The university will launch the Wildcat Bar Association next semester to connect alumni who work as lawyers with current students who hope to work as lawyers.
The program is still in the early stages of development. Still, it will be co-chaired by Chris Riley, associate professor of government and criminal justice and pre-law adviser, and April (Ward ’06) Farris, justice on the Fifteenth Court of Appeals in Austin.
“The hope in launching the Wildcat Bar Association this fall is to provide opportunities to enrich the professional and personal lives of ACU-alumni attorneys while supporting the university’s mission,” Riley said in an email.
The association has four main goals: updating the database of alumni attorneys, facilitating alumni connections, providing student opportunities and developing fundraising initiatives.
To make this happen, Riley and Farris will invite alumni to serve on the association’s board.
Farris, who graduated from Harvard Law School in 2009, said that having a Bar association would have been helpful when she first graduated from ACU. She hopes the association will help students with career development and friendships.
“When I was a law student working for a law school during the summer, an ACU graduate from five years ahead of me reached out to me,” Farris said. “He was going to be one of my mentors and be one of my mentors for life, and I think that’s the ACU difference.”

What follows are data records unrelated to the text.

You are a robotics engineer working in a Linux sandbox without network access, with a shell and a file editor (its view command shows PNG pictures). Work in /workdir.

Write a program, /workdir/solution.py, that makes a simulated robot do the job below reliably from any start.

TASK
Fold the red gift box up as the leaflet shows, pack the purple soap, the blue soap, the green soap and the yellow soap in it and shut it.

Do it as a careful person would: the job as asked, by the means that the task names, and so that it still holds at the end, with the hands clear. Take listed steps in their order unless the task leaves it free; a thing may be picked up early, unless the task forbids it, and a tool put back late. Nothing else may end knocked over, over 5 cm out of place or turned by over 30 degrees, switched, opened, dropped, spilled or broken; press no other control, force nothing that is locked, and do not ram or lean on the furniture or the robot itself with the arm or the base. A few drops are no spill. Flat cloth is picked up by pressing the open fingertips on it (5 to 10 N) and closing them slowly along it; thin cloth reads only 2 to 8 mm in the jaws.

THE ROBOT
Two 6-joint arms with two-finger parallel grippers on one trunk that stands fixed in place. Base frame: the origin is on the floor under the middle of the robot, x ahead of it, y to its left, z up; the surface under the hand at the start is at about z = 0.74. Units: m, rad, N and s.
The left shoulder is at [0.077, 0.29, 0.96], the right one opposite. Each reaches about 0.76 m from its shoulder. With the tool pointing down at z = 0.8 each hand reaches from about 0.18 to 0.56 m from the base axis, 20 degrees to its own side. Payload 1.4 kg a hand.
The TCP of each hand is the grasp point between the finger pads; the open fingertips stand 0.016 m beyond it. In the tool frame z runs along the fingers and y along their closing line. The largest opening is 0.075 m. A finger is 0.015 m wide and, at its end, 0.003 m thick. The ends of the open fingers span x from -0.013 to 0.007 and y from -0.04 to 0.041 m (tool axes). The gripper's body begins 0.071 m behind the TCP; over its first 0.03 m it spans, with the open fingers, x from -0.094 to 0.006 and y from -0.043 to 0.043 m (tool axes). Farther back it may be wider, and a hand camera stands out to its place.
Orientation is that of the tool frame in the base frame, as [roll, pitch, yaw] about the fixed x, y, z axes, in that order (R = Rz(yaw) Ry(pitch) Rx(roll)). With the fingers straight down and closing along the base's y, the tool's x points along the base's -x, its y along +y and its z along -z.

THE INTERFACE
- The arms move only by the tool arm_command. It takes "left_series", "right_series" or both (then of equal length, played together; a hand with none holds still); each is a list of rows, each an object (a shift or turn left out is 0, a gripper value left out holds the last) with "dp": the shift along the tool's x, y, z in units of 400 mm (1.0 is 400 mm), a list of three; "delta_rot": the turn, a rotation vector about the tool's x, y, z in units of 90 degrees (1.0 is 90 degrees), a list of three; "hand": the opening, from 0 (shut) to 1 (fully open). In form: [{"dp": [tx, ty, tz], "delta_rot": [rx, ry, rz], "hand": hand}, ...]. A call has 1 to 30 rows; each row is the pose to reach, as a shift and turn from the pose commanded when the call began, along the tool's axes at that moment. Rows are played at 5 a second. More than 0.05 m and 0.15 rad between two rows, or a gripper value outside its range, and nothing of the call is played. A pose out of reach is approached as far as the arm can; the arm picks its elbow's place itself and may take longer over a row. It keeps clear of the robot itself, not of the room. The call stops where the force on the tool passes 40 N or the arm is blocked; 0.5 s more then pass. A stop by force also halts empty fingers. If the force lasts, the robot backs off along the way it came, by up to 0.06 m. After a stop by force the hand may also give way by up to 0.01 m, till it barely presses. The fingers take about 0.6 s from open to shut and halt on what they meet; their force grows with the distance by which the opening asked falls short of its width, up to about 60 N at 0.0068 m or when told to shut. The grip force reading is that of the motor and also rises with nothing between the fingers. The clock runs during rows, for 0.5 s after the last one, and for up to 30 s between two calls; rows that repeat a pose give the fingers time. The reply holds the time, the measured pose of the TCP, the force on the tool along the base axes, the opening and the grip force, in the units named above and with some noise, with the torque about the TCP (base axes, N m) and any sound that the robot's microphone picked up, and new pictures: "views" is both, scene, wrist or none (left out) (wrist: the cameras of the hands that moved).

Despite this mentorship, she said it was difficult to find connections after law school.
“When I was in college I had no connections to anybody,” Farris said, “I would’ve loved to have had an internship for a judge and we do have quite a few ACU alumni who are on the bench now and so if we can help people with internships that’s something I’d like to see eventually.”
For now, there are very few concrete plans for what will be included in the association, but Riley and Farris will work with the university over the summer to begin connecting alumni.